Giorgio de Chirico
Episode #10 of the course “Great surrealist painters of all time”
Italian painter Giorgio de Chirico, born in 1888, did not consider himself a Surrealist, but his dark and “metaphysical” style certainly inspired a generation of artists. He was interested in the nature of reality, and he read deeply into philosophy and psychology to interpret those thoughts into fantastical images.

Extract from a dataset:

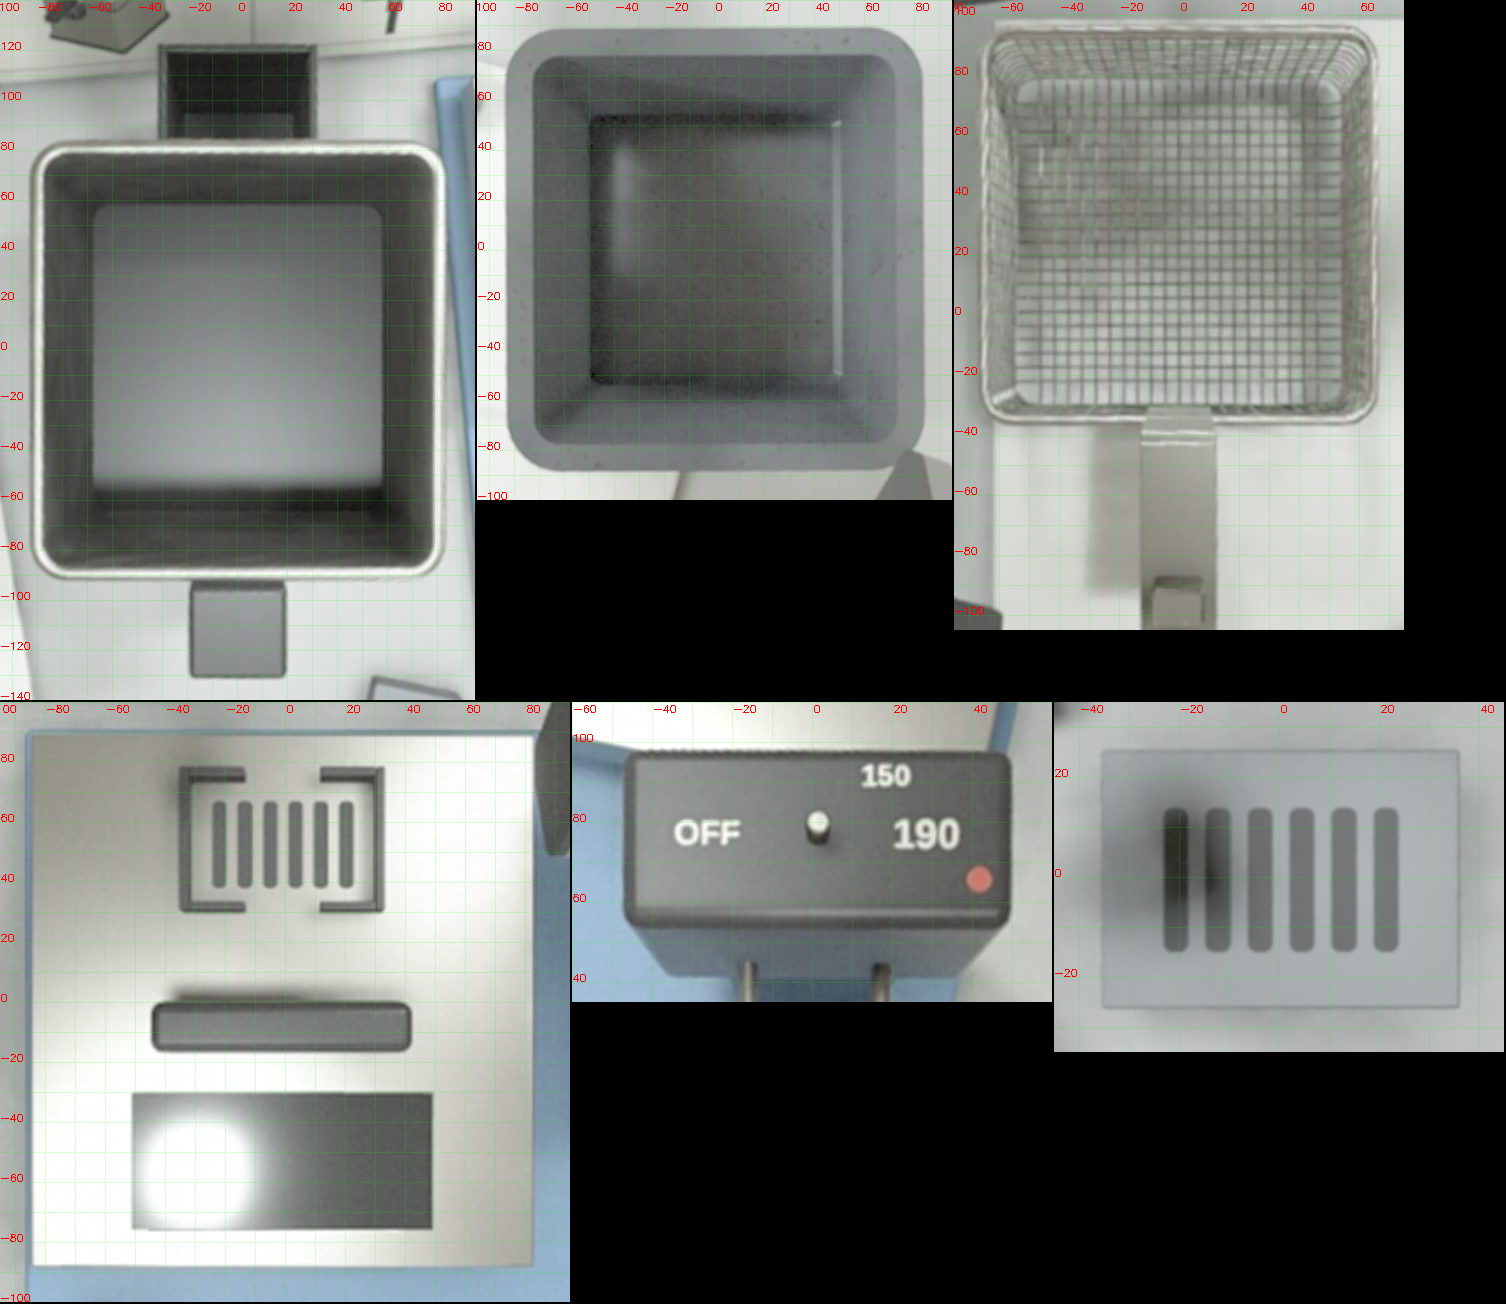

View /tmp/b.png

The Enigma of an Autumn Afternoon
After studying art in Munich and Italy, Giorgio de Chirico painted The Enigma of an Autumn Afternoon, which debuted in 1911. The use of haunting statues and mysterious shadows would become recurring themes in his work, and his technique of flat lines and interesting perspectives would become integral to the artists he inspired. De Chirico sold his first painting, The Red Tower, in 1913 and exhibited throughout Europe.
The Red Tower
Throughout World War I de Chirico served in the Italian Army and his work evolved into its Metaphysical style. His most famous paintings, such as Love Song and The Disquieting Muses, were from this time period. The sharp shadows and features of the statues seemed to speak to people as much about the times and social consciousness as about the personal aspects of de Chirico’s work itself. His combination of technological with natural scenes, such as in The Joy of Return, earned later reviews as being “in love with the enigma.”
The Joy of Return
In his later career, de Chirico broke with the Surrealists and focused on painting a more Neoclassical form and style. He experimented with different media, including book illustration and sculpture, but never received the same acclaim as before. De Chirico was bitter, and when art pieces he fraudulently signed made their way into the market, his reputation was damaged. He never fully recovered from the scandal before he died in Rome in 1978.